The two issues that most need resolution before the stock can reclaim a sustained upward trajectory are free cash flow and leverage. The $50 billion financing programme raised $30 billion almost immediately, which Oracle called substantially oversubscribed. But the debt sits on the balance sheet alongside the $13.18 billion negative free cash flow figure. Until the RPO backlog begins converting to revenue at a rate that generates consistent positive free cash flow, the tension between Oracle's growth story and its balance sheet will remain a persistent headwind for long-term investors.
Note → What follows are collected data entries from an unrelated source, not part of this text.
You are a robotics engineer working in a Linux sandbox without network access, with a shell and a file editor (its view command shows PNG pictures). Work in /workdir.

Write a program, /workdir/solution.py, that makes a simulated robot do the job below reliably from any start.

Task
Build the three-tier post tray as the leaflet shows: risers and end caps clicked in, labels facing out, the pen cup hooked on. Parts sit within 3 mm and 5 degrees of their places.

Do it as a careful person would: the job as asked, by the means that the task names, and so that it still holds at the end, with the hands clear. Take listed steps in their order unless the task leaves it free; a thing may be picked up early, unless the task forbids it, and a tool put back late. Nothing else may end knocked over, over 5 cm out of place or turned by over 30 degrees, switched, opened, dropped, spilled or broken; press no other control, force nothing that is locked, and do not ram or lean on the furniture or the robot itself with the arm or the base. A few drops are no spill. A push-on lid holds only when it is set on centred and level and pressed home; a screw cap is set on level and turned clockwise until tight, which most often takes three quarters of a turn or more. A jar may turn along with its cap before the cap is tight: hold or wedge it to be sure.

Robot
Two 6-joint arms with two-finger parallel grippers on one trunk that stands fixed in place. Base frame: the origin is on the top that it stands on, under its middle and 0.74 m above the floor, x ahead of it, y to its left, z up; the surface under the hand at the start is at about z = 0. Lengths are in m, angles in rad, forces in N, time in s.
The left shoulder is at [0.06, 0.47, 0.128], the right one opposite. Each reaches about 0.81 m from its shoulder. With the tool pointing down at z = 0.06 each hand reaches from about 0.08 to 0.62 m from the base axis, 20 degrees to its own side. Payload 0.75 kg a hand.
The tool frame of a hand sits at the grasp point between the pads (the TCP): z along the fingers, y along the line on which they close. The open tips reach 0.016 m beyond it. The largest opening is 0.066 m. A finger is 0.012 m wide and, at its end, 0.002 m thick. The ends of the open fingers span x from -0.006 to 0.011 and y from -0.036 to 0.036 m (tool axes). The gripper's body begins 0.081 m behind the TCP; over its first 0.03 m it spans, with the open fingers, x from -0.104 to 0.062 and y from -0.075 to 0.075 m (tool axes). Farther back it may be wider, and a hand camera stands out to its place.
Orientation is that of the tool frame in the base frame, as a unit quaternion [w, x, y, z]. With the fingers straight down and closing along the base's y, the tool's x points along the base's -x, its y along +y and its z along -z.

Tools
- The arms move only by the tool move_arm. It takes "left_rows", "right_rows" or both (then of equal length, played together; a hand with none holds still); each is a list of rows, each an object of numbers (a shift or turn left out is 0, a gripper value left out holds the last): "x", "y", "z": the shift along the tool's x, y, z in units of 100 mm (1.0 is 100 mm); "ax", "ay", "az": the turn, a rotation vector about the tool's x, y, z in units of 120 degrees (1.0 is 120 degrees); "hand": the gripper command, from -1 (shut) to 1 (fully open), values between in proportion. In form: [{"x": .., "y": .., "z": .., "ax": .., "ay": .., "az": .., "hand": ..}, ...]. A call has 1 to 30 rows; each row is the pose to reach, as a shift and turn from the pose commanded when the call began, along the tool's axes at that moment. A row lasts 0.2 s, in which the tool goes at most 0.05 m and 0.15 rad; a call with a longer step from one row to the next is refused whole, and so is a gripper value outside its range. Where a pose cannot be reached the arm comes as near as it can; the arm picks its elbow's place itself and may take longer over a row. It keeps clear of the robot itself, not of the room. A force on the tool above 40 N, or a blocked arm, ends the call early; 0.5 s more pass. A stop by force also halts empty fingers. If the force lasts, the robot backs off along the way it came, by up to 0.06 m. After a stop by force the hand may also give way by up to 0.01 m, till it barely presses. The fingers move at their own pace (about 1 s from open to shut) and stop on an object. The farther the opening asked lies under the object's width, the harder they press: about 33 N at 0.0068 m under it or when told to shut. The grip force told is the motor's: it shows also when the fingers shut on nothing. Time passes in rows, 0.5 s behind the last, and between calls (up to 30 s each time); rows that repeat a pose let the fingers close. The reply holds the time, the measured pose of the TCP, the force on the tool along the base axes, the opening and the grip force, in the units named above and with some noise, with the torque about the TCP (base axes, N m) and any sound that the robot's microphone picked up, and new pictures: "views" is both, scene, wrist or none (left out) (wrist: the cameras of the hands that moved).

For now, the Q3 result has done what Oracle needed most: stabilised investor confidence. The AI demand signal embedded in the $553 billion RPO is not something Oracle's competitors can easily dismiss, and the first 20-20 quarter in 15 years gives management a credible platform to argue the cloud infrastructure investment is beginning to produce the financial results that justify it. Whether that confidence holds through Q4 will depend on whether the revenue and EPS trajectory of Q3 continues or whether the macro and competitive headwinds that produced the 23% YTD decline before earnings reassert themselves.

This article is for informational purposes only and does not constitute financial or investment advice. Past stock performance does not guarantee future results. Always conduct your own research or consult a qualified financial advisor before making investment decisions.